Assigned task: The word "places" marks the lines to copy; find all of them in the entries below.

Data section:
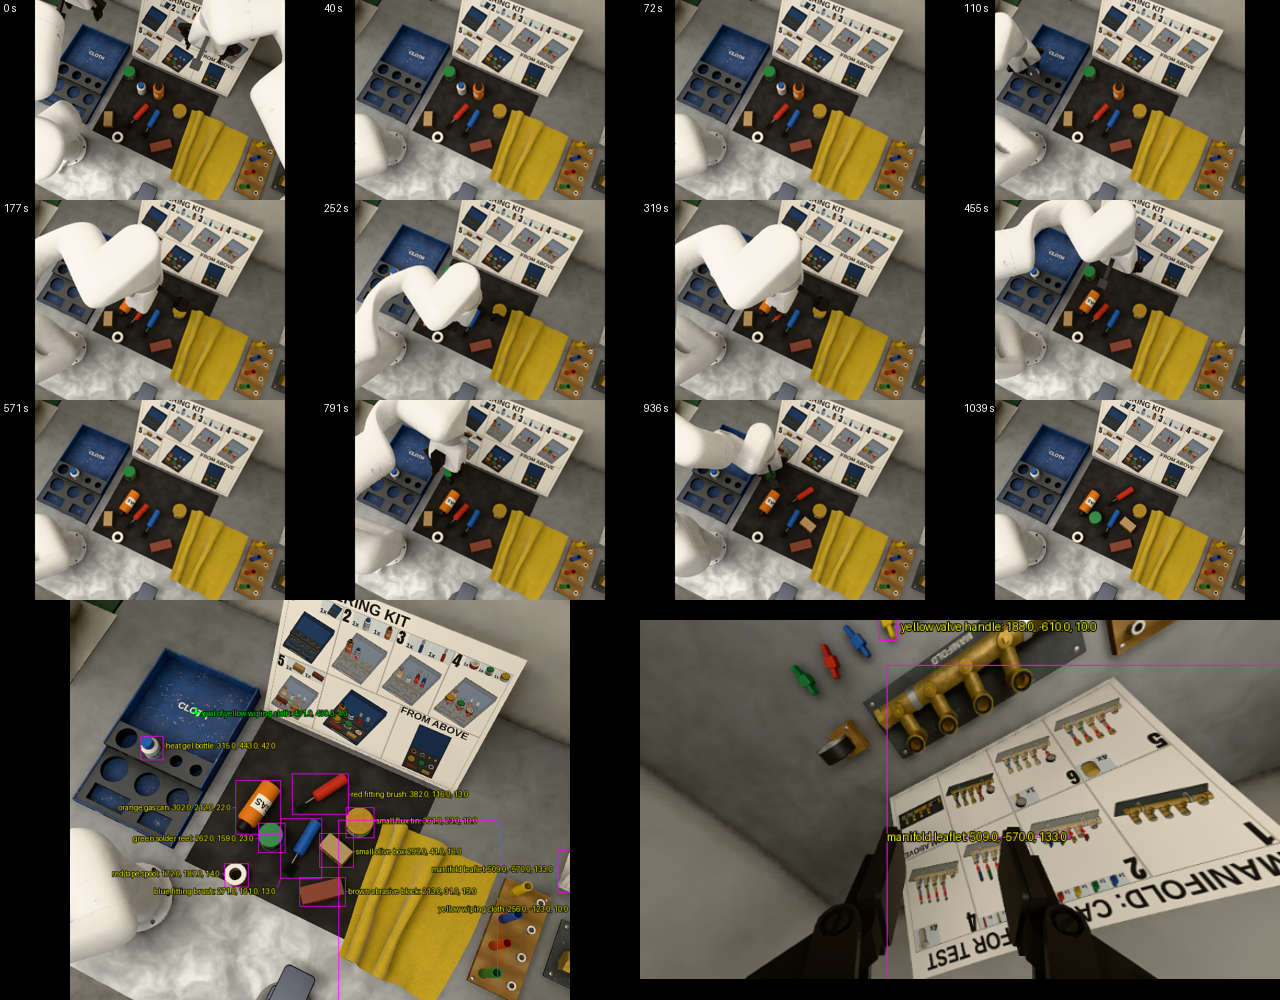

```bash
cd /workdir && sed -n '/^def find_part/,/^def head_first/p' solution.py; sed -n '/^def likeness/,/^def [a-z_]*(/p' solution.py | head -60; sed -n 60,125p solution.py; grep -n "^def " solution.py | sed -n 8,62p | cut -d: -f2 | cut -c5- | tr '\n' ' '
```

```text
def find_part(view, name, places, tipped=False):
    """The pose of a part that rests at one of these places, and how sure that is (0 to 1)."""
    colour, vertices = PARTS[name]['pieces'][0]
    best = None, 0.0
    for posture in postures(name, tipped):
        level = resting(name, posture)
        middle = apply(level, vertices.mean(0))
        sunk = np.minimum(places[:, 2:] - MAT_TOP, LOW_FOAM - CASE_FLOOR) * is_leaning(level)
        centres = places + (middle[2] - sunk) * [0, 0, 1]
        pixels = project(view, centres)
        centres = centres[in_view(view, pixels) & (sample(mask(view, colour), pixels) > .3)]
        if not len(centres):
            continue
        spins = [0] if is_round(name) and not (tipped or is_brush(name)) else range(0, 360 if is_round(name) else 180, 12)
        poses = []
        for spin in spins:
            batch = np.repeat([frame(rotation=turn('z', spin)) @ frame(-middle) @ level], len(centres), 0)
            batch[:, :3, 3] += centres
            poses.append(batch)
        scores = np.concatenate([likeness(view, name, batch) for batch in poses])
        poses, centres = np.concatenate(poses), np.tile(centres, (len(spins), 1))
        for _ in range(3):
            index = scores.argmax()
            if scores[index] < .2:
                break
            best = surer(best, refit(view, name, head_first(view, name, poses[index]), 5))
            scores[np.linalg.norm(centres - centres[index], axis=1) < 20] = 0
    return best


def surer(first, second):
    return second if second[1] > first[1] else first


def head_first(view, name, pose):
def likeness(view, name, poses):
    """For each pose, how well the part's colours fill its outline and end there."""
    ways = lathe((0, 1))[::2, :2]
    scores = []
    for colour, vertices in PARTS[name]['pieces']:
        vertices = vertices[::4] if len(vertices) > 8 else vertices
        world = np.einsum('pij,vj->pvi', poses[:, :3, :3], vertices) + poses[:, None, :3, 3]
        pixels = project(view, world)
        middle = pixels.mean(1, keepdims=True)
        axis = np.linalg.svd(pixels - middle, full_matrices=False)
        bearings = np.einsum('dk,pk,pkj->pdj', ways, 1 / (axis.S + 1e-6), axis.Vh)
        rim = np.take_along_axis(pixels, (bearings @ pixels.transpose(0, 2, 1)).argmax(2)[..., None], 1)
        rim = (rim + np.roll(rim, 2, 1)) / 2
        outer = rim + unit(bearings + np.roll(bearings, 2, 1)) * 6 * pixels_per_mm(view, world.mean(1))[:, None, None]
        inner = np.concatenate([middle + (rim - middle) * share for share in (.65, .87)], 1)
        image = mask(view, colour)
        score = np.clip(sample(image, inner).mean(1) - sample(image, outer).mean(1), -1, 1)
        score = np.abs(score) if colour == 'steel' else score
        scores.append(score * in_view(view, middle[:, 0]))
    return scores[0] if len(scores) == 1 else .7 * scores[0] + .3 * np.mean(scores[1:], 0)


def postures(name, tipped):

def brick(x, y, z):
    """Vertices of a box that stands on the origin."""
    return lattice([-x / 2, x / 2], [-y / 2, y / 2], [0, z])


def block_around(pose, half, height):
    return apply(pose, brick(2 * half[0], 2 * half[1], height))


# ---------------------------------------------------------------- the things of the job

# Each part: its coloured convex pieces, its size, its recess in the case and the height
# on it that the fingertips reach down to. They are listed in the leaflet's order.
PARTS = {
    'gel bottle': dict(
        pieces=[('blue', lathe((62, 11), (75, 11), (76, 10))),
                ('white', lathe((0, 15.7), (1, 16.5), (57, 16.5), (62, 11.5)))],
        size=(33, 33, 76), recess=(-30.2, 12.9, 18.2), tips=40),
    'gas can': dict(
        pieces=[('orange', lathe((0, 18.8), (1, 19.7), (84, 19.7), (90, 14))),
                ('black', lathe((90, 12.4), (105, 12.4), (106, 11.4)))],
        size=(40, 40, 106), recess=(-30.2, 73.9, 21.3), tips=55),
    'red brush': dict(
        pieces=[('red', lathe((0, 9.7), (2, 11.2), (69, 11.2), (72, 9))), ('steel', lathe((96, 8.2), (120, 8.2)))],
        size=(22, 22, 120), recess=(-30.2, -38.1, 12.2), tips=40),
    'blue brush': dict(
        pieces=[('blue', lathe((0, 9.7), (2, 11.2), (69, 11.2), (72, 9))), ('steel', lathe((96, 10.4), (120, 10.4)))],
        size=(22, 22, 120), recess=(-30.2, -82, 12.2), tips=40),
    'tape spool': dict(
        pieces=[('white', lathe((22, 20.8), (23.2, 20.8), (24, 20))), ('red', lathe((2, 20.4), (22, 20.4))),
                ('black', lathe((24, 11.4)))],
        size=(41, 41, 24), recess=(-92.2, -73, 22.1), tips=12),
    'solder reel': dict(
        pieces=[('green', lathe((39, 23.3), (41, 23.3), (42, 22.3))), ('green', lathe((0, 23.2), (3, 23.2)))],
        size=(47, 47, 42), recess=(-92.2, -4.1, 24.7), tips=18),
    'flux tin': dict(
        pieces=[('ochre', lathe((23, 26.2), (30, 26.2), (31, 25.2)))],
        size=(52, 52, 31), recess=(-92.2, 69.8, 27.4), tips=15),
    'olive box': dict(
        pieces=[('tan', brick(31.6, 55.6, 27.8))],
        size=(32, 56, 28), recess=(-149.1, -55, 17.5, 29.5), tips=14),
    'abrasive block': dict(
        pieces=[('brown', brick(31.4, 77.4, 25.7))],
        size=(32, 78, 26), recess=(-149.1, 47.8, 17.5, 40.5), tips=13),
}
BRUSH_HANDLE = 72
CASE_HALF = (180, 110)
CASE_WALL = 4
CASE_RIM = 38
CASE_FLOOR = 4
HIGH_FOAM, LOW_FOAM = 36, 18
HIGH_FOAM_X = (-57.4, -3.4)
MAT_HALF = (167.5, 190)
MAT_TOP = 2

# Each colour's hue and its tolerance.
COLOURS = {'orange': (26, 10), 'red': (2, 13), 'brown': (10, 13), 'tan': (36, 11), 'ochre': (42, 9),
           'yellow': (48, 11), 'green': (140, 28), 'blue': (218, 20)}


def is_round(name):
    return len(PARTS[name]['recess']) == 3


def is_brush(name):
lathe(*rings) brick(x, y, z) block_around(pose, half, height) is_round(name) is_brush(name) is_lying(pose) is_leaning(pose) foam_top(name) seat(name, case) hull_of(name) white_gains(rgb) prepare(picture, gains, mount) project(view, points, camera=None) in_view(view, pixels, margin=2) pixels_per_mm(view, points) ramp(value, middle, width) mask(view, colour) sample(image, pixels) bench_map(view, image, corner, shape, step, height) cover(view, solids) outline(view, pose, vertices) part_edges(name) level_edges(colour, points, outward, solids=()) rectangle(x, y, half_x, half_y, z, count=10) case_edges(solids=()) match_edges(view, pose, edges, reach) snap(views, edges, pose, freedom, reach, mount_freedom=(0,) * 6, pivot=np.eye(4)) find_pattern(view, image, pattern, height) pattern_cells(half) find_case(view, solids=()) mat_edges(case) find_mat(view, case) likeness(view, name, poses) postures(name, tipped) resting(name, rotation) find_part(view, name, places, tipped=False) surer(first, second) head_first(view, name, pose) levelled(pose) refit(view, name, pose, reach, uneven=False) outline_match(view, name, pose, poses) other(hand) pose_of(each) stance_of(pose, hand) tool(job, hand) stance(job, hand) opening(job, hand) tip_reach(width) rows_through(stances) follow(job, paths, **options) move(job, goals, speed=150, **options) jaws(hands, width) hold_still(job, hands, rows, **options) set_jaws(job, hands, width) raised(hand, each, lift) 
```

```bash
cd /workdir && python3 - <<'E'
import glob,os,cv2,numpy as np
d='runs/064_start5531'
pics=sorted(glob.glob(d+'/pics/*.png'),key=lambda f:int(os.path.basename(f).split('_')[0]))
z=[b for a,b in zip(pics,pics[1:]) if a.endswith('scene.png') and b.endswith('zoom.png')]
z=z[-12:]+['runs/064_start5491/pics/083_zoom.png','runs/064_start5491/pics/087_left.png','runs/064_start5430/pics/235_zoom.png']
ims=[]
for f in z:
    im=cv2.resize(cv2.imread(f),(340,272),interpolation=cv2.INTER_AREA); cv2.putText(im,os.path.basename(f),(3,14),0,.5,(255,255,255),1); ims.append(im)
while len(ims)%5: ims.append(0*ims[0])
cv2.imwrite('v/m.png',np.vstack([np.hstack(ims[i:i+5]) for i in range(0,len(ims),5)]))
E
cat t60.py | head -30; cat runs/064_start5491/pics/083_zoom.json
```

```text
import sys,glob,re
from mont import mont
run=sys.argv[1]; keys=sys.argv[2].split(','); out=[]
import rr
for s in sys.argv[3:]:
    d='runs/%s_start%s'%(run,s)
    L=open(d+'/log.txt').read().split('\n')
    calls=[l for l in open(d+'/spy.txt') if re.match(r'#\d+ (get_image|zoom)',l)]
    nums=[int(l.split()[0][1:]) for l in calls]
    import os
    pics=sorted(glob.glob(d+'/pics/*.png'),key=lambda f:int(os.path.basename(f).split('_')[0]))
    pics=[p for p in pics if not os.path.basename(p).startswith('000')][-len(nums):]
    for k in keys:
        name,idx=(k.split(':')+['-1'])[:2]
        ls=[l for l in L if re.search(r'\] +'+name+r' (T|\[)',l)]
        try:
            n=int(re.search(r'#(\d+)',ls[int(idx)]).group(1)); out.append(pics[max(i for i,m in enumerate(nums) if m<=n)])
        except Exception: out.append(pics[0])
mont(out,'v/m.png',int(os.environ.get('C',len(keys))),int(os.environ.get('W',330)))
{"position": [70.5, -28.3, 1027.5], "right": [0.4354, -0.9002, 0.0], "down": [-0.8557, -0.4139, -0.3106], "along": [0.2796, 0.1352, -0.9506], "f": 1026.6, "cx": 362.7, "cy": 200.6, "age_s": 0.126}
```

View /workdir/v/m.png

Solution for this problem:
def find_part(view, name, places, tipped=False):
    """The pose of a part that rests at one of these places, and how sure that is (0 to 1)."""
        sunk = np.minimum(places[:, 2:] - MAT_TOP, LOW_FOAM - CASE_FLOOR) * is_leaning(level)
        centres = places + (middle[2] - sunk) * [0, 0, 1]
lathe(*rings) brick(x, y, z) block_around(pose, half, height) is_round(name) is_brush(name) is_lying(pose) is_leaning(pose) foam_top(name) seat(name, case) hull_of(name) white_gains(rgb) prepare(picture, gains, mount) project(view, points, camera=None) in_view(view, pixels, margin=2) pixels_per_mm(view, points) ramp(value, middle, width) mask(view, colour) sample(image, pixels) bench_map(view, image, corner, shape, step, height) cover(view, solids) outline(view, pose, vertices) part_edges(name) level_edges(colour, points, outward, solids=()) rectangle(x, y, half_x, half_y, z, count=10) case_edges(solids=()) match_edges(view, pose, edges, reach) snap(views, edges, pose, freedom, reach, mount_freedom=(0,) * 6, pivot=np.eye(4)) find_pattern(view, image, pattern, height) pattern_cells(half) find_case(view, solids=()) mat_edges(case) find_mat(view, case) likeness(view, name, poses) postures(name, tipped) resting(name, rotation) find_part(view, name, places, tipped=False) surer(first, second) head_first(view, name, pose) levelled(pose) refit(view, name, pose, reach, uneven=False) outline_match(view, name, pose, poses) other(hand) pose_of(each) stance_of(pose, hand) tool(job, hand) stance(job, hand) opening(job, hand) tip_reach(width) rows_through(stances) follow(job, paths, **options) move(job, goals, speed=150, **options) jaws(hands, width) hold_still(job, hands, rows, **options) set_jaws(job, hands, width) raised(hand, each, lift) 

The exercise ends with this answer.